Thursday, July 8, 2010

DAY FOUR

It's been four days without food (no smoothies, today). I was invited to work out again, I jumped on our trampoline with the kids, and played in the playoffs for our softball league. Three catches in the outfield (one snowcone catch in the last inning) three hits and a WIN! How do I celebrate? Take the four kids to get some ice-cream. After just an orange juice and tea diet today, it was hard to watch. Earlier in the day, my Emma came up to me and waved a bread stick under my nose and asked me to eat it with her. Hot Bread is probably the greatest temptation to anyone who is fasting. So here are my two epiphanies today.

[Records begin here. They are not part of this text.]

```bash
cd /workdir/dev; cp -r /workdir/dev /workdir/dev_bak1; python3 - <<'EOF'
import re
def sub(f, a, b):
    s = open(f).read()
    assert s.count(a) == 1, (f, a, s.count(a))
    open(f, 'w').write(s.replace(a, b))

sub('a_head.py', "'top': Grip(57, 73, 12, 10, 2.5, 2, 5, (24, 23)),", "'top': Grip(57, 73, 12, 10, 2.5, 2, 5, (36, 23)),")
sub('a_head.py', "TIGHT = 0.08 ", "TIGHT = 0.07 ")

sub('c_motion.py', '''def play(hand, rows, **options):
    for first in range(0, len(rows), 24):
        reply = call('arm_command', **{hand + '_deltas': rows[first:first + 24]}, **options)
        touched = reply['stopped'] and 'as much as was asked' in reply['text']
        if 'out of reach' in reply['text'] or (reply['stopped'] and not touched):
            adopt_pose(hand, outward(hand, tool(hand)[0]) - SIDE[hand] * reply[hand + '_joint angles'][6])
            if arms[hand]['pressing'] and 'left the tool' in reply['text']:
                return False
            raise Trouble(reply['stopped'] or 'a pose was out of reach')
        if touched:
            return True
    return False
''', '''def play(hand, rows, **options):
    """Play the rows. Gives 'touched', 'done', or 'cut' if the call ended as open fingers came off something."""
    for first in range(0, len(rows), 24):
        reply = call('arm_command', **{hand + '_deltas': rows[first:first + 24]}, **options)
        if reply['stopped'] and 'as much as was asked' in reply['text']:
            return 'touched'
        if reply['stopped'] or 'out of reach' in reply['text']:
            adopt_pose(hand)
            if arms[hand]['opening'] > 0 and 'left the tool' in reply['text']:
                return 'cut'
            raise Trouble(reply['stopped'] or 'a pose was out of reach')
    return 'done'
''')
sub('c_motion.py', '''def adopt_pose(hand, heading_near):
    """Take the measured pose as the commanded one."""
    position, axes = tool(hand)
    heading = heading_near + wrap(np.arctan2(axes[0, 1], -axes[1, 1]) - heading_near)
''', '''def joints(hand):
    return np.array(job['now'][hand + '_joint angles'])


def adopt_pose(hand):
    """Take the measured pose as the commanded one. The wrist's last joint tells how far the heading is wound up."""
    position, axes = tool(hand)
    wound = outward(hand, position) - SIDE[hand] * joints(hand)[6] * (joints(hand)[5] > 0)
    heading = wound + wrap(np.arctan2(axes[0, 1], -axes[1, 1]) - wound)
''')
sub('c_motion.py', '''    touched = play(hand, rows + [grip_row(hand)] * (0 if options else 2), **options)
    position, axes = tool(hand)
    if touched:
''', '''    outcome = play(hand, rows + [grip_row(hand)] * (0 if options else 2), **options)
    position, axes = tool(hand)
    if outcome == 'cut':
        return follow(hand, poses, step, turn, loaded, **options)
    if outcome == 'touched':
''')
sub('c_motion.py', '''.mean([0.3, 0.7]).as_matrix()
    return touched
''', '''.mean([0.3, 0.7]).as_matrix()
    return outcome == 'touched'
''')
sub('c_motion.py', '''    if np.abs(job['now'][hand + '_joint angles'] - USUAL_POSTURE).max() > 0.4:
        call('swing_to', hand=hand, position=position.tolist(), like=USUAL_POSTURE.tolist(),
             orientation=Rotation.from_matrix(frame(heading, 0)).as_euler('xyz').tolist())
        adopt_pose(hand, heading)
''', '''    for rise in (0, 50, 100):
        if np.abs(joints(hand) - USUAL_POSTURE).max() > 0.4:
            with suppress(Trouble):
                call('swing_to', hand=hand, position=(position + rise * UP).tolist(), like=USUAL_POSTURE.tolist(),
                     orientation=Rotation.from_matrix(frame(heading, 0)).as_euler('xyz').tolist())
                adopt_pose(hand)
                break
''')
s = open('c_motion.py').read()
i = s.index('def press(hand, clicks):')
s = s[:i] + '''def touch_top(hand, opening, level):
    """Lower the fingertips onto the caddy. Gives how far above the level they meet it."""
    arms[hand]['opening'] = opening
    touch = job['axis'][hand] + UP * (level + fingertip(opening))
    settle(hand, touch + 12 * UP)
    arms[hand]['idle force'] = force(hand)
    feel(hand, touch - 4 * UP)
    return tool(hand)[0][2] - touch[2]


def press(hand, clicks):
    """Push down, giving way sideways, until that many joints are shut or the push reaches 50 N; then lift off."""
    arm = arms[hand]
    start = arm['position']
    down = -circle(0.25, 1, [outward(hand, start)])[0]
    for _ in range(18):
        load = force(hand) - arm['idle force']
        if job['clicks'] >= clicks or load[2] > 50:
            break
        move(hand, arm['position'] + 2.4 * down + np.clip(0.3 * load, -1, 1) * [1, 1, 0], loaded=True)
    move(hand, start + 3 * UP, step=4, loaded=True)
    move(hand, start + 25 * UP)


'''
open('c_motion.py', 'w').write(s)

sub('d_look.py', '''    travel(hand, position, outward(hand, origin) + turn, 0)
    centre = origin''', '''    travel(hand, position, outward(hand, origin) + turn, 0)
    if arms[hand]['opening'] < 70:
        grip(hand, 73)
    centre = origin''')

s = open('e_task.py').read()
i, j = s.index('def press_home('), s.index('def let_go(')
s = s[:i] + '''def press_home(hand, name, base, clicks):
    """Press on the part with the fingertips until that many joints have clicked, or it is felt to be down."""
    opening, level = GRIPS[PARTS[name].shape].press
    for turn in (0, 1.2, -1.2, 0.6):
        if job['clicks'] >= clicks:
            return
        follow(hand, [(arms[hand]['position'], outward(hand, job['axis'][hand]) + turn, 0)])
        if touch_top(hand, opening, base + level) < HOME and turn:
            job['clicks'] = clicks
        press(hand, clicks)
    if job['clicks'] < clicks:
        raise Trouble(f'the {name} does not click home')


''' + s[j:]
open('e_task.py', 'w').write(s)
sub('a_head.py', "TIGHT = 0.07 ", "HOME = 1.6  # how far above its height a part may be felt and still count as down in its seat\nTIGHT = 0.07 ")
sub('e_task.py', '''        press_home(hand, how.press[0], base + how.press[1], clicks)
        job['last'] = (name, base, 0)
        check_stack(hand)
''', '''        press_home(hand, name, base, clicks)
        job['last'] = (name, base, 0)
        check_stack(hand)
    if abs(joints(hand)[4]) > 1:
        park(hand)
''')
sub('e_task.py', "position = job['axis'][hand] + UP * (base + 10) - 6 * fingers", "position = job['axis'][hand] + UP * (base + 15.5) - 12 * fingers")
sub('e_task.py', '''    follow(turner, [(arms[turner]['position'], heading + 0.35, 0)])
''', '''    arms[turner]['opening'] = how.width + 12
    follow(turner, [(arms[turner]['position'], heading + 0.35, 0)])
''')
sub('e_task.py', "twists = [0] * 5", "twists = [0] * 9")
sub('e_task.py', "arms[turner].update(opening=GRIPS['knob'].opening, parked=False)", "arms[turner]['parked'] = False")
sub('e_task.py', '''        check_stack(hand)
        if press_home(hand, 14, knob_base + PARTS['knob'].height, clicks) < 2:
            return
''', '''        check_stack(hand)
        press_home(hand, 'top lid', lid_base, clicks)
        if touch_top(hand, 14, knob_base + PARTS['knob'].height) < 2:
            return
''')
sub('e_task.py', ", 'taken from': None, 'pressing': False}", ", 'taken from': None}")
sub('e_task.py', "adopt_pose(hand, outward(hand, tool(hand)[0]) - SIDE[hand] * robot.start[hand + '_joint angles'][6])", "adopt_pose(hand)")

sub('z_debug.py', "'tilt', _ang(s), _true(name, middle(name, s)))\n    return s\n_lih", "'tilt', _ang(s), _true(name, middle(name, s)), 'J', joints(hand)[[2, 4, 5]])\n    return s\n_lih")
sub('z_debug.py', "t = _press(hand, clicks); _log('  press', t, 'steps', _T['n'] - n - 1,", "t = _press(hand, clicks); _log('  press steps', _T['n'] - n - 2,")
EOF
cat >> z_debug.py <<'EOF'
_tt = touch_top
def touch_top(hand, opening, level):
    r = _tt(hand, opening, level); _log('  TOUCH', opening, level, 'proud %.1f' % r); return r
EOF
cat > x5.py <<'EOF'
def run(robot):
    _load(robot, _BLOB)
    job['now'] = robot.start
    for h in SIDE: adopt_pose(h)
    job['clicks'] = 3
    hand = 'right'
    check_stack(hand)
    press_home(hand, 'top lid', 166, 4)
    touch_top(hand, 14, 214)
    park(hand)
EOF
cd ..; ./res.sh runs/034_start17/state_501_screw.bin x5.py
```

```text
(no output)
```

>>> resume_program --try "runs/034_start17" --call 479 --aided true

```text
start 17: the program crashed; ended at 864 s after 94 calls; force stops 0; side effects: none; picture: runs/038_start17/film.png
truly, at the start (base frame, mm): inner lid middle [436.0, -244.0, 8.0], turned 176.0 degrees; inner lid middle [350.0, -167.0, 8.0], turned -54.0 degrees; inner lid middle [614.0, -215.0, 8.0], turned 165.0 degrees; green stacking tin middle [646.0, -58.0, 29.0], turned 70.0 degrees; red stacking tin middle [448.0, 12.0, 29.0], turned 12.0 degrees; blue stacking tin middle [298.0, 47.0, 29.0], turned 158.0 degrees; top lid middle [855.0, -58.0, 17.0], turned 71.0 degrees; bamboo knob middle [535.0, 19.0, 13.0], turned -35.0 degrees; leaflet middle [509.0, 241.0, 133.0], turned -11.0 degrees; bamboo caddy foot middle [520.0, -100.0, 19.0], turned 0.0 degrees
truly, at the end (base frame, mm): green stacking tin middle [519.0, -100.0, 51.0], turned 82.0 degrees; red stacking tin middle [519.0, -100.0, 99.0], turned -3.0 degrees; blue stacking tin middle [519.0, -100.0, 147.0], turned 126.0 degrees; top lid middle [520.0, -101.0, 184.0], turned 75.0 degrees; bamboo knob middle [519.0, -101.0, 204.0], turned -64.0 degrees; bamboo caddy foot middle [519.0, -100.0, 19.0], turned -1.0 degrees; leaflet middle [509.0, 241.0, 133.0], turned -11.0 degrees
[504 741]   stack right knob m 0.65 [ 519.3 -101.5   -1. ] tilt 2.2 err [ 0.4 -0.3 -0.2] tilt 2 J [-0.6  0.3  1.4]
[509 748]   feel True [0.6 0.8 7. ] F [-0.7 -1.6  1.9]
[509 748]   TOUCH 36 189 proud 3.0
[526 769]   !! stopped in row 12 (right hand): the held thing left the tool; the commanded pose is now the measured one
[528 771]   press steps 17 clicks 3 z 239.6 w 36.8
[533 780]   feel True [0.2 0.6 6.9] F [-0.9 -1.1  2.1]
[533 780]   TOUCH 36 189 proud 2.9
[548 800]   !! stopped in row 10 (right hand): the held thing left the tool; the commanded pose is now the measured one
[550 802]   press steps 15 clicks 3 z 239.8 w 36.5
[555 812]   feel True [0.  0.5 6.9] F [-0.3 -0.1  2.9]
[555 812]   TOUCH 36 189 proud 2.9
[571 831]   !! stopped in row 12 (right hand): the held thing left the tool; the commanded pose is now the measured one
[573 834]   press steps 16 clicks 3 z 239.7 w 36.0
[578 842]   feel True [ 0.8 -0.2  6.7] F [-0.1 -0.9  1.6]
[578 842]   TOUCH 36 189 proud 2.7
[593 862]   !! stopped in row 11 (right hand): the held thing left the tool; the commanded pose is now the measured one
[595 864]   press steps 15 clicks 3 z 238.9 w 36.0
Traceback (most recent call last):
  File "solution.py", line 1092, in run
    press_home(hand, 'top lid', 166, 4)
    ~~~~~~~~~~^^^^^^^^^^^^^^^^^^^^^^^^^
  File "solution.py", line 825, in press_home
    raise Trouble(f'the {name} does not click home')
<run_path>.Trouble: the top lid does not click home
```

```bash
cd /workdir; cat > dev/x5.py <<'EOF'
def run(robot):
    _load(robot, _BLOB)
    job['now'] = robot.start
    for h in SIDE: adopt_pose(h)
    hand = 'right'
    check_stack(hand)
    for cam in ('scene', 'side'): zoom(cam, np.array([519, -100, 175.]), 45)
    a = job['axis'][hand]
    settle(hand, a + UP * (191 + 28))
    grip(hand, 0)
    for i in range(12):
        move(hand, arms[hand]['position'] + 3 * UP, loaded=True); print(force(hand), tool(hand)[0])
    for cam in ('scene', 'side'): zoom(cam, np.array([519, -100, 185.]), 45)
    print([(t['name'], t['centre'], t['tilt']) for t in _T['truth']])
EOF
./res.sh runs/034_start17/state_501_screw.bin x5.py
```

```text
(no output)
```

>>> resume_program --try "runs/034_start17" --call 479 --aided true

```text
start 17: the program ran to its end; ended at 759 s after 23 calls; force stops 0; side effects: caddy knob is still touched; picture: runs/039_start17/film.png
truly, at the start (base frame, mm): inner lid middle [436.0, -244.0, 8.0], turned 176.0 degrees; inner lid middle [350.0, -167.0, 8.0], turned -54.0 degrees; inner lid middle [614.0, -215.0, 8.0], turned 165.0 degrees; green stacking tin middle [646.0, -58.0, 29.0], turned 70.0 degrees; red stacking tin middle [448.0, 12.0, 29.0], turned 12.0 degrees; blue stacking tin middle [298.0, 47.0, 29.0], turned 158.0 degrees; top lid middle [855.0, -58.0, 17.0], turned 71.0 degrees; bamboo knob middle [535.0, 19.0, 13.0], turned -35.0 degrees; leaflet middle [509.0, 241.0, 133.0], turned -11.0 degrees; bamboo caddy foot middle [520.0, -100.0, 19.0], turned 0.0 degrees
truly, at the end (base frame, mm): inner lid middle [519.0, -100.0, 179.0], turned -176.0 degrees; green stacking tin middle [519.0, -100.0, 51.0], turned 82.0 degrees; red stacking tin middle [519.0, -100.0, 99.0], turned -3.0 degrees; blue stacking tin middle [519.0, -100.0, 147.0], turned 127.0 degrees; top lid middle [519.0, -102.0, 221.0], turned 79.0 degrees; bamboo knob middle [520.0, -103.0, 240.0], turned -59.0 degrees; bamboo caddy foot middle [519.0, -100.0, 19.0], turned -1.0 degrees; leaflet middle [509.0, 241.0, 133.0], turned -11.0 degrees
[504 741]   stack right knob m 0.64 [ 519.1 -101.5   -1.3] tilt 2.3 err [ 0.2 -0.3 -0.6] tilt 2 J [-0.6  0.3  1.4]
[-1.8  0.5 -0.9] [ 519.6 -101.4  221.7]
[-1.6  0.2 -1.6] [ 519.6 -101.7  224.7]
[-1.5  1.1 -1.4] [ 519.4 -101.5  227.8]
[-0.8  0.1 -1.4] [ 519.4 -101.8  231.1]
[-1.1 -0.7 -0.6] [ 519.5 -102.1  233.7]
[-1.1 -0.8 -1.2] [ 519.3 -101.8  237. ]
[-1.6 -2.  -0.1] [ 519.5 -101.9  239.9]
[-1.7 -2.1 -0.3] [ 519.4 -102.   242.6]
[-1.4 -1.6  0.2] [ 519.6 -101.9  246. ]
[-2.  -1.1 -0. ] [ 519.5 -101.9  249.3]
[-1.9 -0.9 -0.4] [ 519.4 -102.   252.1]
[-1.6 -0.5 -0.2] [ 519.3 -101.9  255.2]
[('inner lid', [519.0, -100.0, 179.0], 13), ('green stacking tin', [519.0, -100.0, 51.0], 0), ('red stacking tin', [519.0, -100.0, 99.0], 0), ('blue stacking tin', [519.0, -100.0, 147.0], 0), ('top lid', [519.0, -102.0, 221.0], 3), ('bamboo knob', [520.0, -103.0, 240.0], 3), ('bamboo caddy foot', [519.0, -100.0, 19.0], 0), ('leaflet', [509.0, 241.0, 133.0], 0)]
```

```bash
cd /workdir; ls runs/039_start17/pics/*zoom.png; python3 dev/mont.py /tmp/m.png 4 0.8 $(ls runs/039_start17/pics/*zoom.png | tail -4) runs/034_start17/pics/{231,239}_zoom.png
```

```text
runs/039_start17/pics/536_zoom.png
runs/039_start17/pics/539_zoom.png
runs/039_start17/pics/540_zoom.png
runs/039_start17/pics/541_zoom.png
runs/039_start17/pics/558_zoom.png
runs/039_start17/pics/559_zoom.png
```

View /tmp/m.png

First of all, I've learned God is real. I know that seems very simplistic, but whether you've just met Him, or you've been to seminary and are now 41, we all have doubts. Not that we'd verbalize it, but every sin is a doubt: a doubt that you'll get caught, a doubt that God sees, and a doubt that there will be consequences. Fasting is very personal. Not many know (I think three people total), and if I wanted to cheat, it would be easy. I could go to the kitchen right now and make my famous brownie mix. I don't cook it, I just eat it . . . the whole thing. My gluttony doesn't show (thanks metabolism) and the three people would never find out. So why keep going? I have no idea when this fast will end; I suspect it will be after I "get it" whatever "it" is. But until then, the only reason to keep going is that God is real. I am reminded on a minute to minute basis that God is watching. My lust for food is constant, but God is real. Because He is, I must keep my commitment to Him simply out of love for a real and living God. This has increased my faith amazingly. Why would I sin in word or deed when God is real? My doubts are decreasing with every hour of my fast.

Secondly, there is a direct answer to prayer that I am experiencing every day. I asked for strength and will power and I have received both. There are many times during the day (actually right now) when I can honestly say, I am not hungry. I am unsettled in my stomach and I'm weaker than normal, but I'm satiated. I actually feel really good right now (maybe it's the softball game win), but I'm wondering when the real pain sets in. Hmmm, maybe tomorrow, I'd better not get too cocky.

So God is good! He answers prayer for strength and discipline, and He is proving Himself more and more real to me. That would be enough to make all of this worth while, but I know that there is more. I won't quit until I find out what that is.